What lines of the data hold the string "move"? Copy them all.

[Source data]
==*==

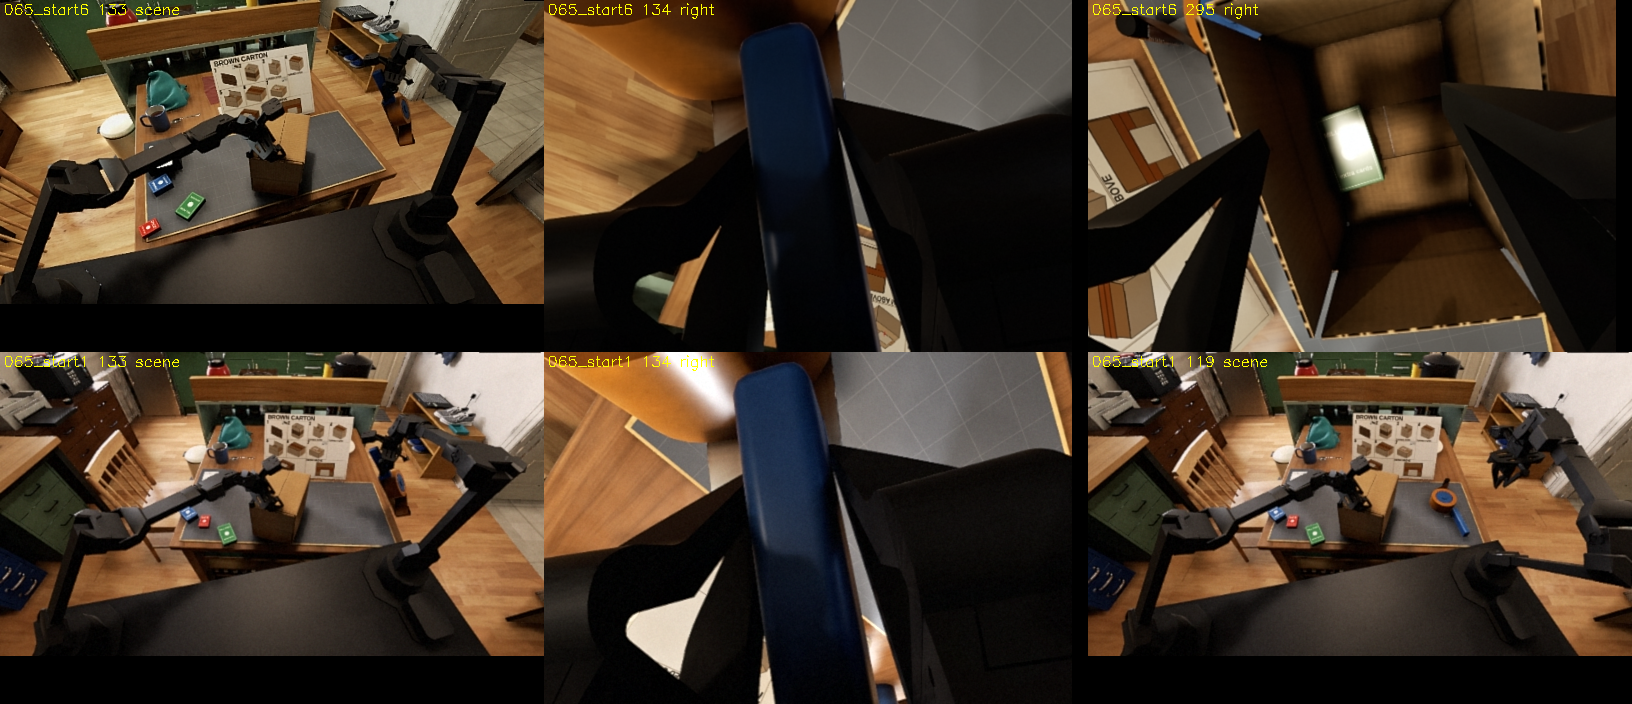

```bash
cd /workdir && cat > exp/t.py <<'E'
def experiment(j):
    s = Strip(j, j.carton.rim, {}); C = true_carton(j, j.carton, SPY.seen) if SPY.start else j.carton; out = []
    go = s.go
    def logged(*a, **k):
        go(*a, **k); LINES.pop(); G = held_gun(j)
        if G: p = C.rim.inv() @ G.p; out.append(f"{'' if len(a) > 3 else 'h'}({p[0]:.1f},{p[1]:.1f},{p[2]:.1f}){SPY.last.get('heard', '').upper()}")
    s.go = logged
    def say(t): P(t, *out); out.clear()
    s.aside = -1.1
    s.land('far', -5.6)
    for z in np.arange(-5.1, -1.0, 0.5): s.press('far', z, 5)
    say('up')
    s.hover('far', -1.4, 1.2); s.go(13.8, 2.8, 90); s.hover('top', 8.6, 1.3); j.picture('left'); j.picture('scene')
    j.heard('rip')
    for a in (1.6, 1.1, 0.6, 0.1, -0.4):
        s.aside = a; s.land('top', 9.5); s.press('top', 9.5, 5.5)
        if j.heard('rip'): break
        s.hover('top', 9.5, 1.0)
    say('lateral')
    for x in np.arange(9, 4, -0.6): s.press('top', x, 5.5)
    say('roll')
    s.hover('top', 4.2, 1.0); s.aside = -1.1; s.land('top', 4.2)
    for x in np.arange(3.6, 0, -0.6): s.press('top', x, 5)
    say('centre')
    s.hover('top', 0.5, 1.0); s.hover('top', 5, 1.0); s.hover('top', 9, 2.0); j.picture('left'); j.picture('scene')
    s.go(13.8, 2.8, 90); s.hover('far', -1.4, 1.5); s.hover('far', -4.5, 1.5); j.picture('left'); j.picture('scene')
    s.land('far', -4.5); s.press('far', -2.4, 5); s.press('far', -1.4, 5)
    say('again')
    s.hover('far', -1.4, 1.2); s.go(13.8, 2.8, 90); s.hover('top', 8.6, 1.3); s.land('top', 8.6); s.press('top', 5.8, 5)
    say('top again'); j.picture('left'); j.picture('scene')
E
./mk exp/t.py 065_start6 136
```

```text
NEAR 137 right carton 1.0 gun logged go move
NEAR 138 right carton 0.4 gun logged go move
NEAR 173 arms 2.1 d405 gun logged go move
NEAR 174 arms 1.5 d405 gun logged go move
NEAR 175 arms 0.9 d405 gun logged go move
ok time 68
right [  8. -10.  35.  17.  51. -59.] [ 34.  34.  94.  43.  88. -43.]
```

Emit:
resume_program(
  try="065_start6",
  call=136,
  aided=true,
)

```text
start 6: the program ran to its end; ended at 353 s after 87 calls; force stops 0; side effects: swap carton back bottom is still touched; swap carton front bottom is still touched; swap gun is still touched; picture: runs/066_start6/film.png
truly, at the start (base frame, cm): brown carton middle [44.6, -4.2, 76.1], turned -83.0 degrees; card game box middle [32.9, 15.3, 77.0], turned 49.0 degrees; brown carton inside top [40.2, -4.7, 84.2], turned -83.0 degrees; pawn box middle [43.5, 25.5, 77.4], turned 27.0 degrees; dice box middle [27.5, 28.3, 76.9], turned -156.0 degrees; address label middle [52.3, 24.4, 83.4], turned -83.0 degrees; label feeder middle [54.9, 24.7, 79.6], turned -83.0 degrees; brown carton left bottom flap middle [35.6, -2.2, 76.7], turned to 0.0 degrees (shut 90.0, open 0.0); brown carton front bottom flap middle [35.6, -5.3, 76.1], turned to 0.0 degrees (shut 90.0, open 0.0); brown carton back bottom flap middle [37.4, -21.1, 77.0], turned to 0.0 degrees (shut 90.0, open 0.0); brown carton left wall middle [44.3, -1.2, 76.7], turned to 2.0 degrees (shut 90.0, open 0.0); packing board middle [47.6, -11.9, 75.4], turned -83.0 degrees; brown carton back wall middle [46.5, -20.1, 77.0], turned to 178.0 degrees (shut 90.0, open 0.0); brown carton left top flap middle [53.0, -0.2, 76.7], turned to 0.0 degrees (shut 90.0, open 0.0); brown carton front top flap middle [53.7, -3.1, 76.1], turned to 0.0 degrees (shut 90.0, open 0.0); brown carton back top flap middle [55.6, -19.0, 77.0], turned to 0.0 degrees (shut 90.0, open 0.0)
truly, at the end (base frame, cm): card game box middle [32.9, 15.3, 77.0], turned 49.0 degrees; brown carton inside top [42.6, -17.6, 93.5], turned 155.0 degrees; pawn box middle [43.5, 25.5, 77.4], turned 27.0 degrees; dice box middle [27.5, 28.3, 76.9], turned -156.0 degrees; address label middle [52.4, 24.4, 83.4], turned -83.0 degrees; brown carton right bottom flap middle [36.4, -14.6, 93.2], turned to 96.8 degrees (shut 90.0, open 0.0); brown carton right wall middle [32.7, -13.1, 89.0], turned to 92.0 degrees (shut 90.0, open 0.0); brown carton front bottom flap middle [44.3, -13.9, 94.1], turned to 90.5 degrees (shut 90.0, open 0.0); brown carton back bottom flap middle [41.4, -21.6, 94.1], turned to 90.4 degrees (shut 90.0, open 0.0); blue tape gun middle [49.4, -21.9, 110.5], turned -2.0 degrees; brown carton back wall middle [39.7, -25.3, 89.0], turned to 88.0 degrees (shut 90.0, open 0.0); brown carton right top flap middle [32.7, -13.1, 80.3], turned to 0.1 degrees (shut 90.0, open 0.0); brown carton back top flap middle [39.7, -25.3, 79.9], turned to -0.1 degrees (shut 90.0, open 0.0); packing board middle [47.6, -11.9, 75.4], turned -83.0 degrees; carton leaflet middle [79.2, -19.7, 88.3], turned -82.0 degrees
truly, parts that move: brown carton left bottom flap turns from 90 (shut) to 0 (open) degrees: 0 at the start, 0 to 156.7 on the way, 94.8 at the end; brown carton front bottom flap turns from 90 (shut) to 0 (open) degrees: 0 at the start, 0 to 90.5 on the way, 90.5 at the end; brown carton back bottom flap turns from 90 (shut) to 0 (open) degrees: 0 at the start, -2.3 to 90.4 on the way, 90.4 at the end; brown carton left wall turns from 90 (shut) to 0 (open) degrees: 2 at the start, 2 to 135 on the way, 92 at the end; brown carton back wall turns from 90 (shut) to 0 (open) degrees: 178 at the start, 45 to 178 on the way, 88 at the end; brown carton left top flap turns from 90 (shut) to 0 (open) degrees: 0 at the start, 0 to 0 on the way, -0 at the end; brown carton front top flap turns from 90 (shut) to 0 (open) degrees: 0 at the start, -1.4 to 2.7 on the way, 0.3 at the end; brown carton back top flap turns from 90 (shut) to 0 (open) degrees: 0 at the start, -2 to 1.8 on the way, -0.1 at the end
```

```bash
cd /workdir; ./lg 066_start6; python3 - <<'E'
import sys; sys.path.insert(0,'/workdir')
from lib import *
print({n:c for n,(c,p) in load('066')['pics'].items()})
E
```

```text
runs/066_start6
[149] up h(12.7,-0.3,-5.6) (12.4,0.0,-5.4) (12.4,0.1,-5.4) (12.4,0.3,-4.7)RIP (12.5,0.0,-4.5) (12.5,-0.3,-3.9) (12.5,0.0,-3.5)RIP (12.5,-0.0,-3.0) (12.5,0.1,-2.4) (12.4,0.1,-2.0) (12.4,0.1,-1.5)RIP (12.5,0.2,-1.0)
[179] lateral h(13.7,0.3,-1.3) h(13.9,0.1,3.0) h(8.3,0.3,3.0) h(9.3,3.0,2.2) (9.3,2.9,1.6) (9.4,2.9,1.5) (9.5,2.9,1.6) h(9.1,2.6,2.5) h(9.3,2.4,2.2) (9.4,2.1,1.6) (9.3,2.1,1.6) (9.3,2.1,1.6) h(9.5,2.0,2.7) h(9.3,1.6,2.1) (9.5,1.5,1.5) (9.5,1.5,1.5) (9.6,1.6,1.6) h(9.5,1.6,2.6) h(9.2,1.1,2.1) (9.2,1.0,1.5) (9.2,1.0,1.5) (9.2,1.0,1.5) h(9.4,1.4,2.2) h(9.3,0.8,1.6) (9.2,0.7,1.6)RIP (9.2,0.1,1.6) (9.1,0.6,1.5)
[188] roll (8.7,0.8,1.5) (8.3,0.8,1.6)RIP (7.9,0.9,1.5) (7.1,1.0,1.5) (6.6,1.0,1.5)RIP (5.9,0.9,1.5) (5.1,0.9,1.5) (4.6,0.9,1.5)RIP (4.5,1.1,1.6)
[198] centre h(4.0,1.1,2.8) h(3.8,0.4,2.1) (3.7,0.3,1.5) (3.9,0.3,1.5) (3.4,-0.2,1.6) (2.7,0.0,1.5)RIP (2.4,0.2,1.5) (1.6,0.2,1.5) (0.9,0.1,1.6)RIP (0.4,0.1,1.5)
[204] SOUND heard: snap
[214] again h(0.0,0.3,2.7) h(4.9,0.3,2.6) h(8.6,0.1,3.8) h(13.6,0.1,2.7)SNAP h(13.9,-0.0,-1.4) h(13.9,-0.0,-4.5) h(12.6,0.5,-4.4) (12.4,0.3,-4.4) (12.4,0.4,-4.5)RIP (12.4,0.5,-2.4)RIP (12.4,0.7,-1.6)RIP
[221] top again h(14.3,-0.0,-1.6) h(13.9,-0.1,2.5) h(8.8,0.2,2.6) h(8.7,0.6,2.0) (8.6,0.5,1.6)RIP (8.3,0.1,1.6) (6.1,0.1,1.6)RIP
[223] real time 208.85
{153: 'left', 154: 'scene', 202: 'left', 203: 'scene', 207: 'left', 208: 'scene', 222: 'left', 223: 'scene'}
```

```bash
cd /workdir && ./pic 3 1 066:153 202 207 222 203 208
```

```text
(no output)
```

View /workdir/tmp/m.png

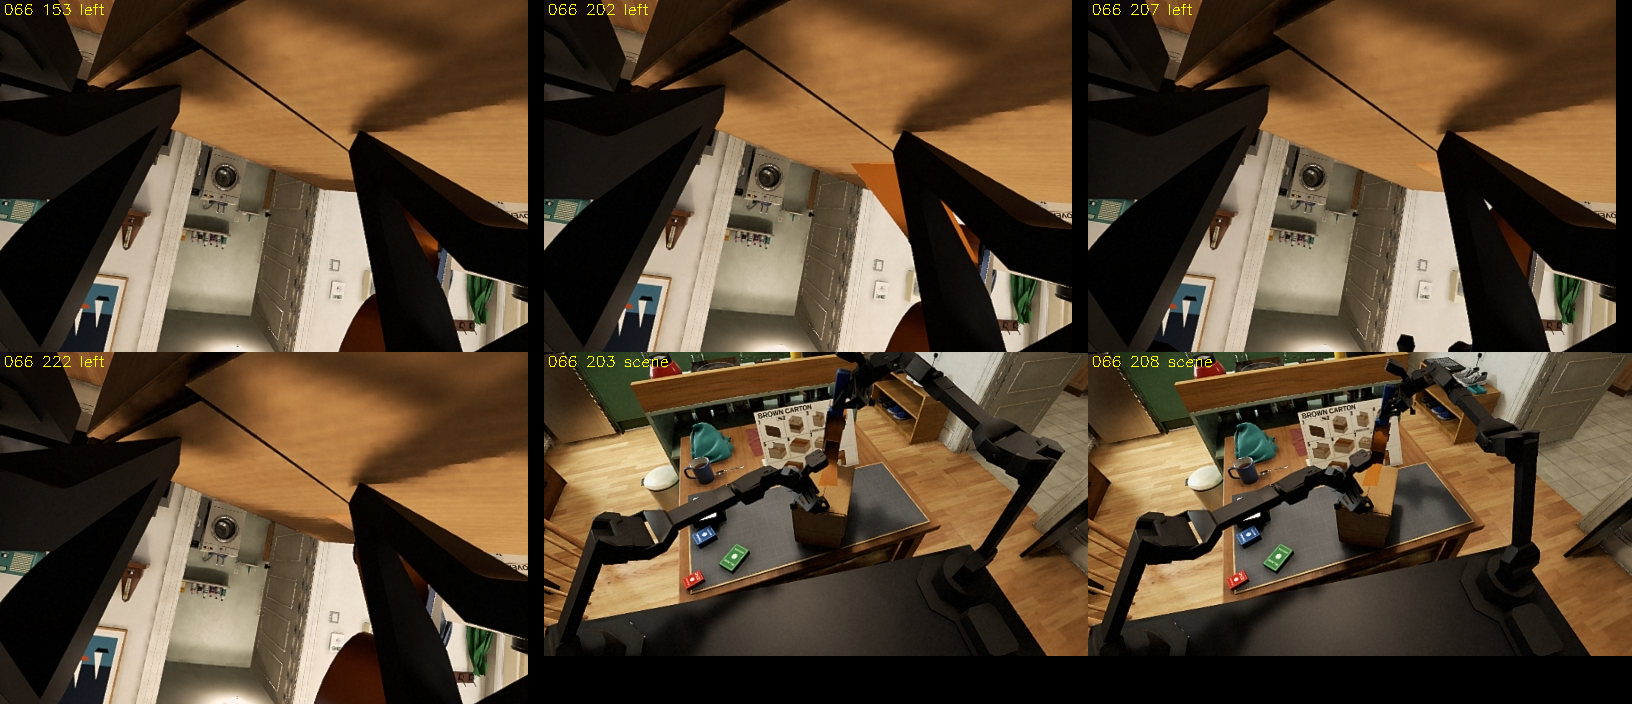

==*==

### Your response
NEAR 137 right carton 1.0 gun logged go move
NEAR 138 right carton 0.4 gun logged go move
NEAR 173 arms 2.1 d405 gun logged go move
NEAR 174 arms 1.5 d405 gun logged go move
NEAR 175 arms 0.9 d405 gun logged go move
truly, parts that move: brown carton left bottom flap turns from 90 (shut) to 0 (open) degrees: 0 at the start, 0 to 156.7 on the way, 94.8 at the end; brown carton front bottom flap turns from 90 (shut) to 0 (open) degrees: 0 at the start, 0 to 90.5 on the way, 90.5 at the end; brown carton back bottom flap turns from 90 (shut) to 0 (open) degrees: 0 at the start, -2.3 to 90.4 on the way, 90.4 at the end; brown carton left wall turns from 90 (shut) to 0 (open) degrees: 2 at the start, 2 to 135 on the way, 92 at the end; brown carton back wall turns from 90 (shut) to 0 (open) degrees: 178 at the start, 45 to 178 on the way, 88 at the end; brown carton left top flap turns from 90 (shut) to 0 (open) degrees: 0 at the start, 0 to 0 on the way, -0 at the end; brown carton front top flap turns from 90 (shut) to 0 (open) degrees: 0 at the start, -1.4 to 2.7 on the way, 0.3 at the end; brown carton back top flap turns from 90 (shut) to 0 (open) degrees: 0 at the start, -2 to 1.8 on the way, -0.1 at the end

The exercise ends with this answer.